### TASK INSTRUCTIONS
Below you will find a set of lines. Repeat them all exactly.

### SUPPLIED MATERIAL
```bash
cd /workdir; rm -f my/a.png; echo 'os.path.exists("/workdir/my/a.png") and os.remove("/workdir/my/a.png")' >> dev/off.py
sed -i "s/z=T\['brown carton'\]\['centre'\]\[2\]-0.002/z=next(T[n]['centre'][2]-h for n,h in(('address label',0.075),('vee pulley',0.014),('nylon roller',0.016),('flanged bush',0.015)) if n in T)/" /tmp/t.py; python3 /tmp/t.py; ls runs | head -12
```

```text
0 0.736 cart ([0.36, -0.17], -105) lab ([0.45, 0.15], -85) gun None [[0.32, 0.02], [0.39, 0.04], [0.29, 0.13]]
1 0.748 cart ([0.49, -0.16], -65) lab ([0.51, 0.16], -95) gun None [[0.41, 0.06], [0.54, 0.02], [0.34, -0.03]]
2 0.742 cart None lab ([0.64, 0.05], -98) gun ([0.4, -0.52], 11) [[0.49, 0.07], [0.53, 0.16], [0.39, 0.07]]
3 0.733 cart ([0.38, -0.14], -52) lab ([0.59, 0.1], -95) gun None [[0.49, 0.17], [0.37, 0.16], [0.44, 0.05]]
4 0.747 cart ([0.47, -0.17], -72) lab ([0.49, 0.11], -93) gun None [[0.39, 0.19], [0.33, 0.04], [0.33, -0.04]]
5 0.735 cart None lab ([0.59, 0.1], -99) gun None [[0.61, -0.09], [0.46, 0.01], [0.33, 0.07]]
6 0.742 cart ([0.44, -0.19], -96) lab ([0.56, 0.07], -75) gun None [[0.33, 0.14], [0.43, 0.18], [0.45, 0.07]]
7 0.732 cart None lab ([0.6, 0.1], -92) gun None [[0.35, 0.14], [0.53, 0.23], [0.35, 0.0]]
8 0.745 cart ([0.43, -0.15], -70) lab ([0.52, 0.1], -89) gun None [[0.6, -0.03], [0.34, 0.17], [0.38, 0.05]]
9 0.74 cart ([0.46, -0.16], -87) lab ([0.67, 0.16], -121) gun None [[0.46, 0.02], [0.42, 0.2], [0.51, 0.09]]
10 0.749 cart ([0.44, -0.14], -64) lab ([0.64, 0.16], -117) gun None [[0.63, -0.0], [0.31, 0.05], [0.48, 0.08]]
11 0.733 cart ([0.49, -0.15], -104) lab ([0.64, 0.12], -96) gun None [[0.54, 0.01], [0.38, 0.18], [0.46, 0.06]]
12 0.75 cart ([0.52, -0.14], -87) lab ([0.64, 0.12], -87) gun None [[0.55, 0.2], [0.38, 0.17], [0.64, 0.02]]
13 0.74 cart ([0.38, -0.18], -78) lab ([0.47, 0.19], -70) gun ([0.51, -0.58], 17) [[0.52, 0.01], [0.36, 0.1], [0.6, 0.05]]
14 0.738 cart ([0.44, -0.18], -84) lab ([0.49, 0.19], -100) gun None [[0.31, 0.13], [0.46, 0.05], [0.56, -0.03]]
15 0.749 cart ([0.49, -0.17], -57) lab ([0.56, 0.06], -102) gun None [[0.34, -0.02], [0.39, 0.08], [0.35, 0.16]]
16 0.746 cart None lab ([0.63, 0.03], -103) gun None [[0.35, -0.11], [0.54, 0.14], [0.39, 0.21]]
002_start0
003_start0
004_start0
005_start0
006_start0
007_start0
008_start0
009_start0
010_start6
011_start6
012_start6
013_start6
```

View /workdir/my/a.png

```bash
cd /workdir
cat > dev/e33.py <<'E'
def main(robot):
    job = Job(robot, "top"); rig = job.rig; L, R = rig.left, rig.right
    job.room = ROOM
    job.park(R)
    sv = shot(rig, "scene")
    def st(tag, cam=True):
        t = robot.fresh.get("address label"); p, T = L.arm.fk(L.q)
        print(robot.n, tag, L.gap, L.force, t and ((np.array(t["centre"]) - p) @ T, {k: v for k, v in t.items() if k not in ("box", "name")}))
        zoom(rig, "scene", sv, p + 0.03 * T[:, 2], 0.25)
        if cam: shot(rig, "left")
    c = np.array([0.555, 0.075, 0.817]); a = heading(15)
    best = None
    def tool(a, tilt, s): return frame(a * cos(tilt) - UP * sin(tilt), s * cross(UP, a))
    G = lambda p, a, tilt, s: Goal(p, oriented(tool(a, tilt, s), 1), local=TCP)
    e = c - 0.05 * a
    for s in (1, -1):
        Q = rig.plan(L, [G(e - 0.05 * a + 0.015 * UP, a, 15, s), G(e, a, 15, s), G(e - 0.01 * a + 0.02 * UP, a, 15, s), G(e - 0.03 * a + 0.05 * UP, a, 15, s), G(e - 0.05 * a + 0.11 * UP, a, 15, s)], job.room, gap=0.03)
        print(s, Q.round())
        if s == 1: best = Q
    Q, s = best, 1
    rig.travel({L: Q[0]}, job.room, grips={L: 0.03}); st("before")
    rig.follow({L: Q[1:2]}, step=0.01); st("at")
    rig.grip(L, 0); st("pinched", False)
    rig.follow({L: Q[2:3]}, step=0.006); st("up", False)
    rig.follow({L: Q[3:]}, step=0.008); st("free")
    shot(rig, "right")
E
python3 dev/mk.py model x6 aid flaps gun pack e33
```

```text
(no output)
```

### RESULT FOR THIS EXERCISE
```bash
cd /workdir; rm -f my/a.png; echo 'os.path.exists("/workdir/my/a.png") and os.remove("/workdir/my/a.png")' >> dev/off.py
sed -i "s/z=T\['brown carton'\]\['centre'\]\[2\]-0.002/z=next(T[n]['centre'][2]-h for n,h in(('address label',0.075),('vee pulley',0.014),('nylon roller',0.016),('flanged bush',0.015)) if n in T)/" /tmp/t.py; python3 /tmp/t.py; ls runs | head -12
```

```text
0 0.736 cart ([0.36, -0.17], -105) lab ([0.45, 0.15], -85) gun None [[0.32, 0.02], [0.39, 0.04], [0.29, 0.13]]
1 0.748 cart ([0.49, -0.16], -65) lab ([0.51, 0.16], -95) gun None [[0.41, 0.06], [0.54, 0.02], [0.34, -0.03]]
2 0.742 cart None lab ([0.64, 0.05], -98) gun ([0.4, -0.52], 11) [[0.49, 0.07], [0.53, 0.16], [0.39, 0.07]]
3 0.733 cart ([0.38, -0.14], -52) lab ([0.59, 0.1], -95) gun None [[0.49, 0.17], [0.37, 0.16], [0.44, 0.05]]
4 0.747 cart ([0.47, -0.17], -72) lab ([0.49, 0.11], -93) gun None [[0.39, 0.19], [0.33, 0.04], [0.33, -0.04]]
5 0.735 cart None lab ([0.59, 0.1], -99) gun None [[0.61, -0.09], [0.46, 0.01], [0.33, 0.07]]
6 0.742 cart ([0.44, -0.19], -96) lab ([0.56, 0.07], -75) gun None [[0.33, 0.14], [0.43, 0.18], [0.45, 0.07]]
7 0.732 cart None lab ([0.6, 0.1], -92) gun None [[0.35, 0.14], [0.53, 0.23], [0.35, 0.0]]
8 0.745 cart ([0.43, -0.15], -70) lab ([0.52, 0.1], -89) gun None [[0.6, -0.03], [0.34, 0.17], [0.38, 0.05]]
9 0.74 cart ([0.46, -0.16], -87) lab ([0.67, 0.16], -121) gun None [[0.46, 0.02], [0.42, 0.2], [0.51, 0.09]]
10 0.749 cart ([0.44, -0.14], -64) lab ([0.64, 0.16], -117) gun None [[0.63, -0.0], [0.31, 0.05], [0.48, 0.08]]
11 0.733 cart ([0.49, -0.15], -104) lab ([0.64, 0.12], -96) gun None [[0.54, 0.01], [0.38, 0.18], [0.46, 0.06]]
12 0.75 cart ([0.52, -0.14], -87) lab ([0.64, 0.12], -87) gun None [[0.55, 0.2], [0.38, 0.17], [0.64, 0.02]]
13 0.74 cart ([0.38, -0.18], -78) lab ([0.47, 0.19], -70) gun ([0.51, -0.58], 17) [[0.52, 0.01], [0.36, 0.1], [0.6, 0.05]]
14 0.738 cart ([0.44, -0.18], -84) lab ([0.49, 0.19], -100) gun None [[0.31, 0.13], [0.46, 0.05], [0.56, -0.03]]
15 0.749 cart ([0.49, -0.17], -57) lab ([0.56, 0.06], -102) gun None [[0.34, -0.02], [0.39, 0.08], [0.35, 0.16]]
16 0.746 cart None lab ([0.63, 0.03], -103) gun None [[0.35, -0.11], [0.54, 0.14], [0.39, 0.21]]
002_start0
003_start0
004_start0
005_start0
006_start0
007_start0
008_start0
009_start0
010_start6
011_start6
012_start6
013_start6
```

View /workdir/my/a.png

```bash
cd /workdir
cat > dev/e33.py <<'E'
def main(robot):
    job = Job(robot, "top"); rig = job.rig; L, R = rig.left, rig.right
    job.room = ROOM
    job.park(R)
    sv = shot(rig, "scene")
    def st(tag, cam=True):
        t = robot.fresh.get("address label"); p, T = L.arm.fk(L.q)
        print(robot.n, tag, L.gap, L.force, t and ((np.array(t["centre"]) - p) @ T, {k: v for k, v in t.items() if k not in ("box", "name")}))
        zoom(rig, "scene", sv, p + 0.03 * T[:, 2], 0.25)
        if cam: shot(rig, "left")
    c = np.array([0.555, 0.075, 0.817]); a = heading(15)
    best = None
    def tool(a, tilt, s): return frame(a * cos(tilt) - UP * sin(tilt), s * cross(UP, a))
    G = lambda p, a, tilt, s: Goal(p, oriented(tool(a, tilt, s), 1), local=TCP)
    e = c - 0.05 * a
    for s in (1, -1):
        Q = rig.plan(L, [G(e - 0.05 * a + 0.015 * UP, a, 15, s), G(e, a, 15, s), G(e - 0.01 * a + 0.02 * UP, a, 15, s), G(e - 0.03 * a + 0.05 * UP, a, 15, s), G(e - 0.05 * a + 0.11 * UP, a, 15, s)], job.room, gap=0.03)
        print(s, Q.round())
        if s == 1: best = Q
    Q, s = best, 1
    rig.travel({L: Q[0]}, job.room, grips={L: 0.03}); st("before")
    rig.follow({L: Q[1:2]}, step=0.01); st("at")
    rig.grip(L, 0); st("pinched", False)
    rig.follow({L: Q[2:3]}, step=0.006); st("up", False)
    rig.follow({L: Q[3:]}, step=0.008); st("free")
    shot(rig, "right")
E
python3 dev/mk.py model x6 aid flaps gun pack e33
```

```text
(no output)
```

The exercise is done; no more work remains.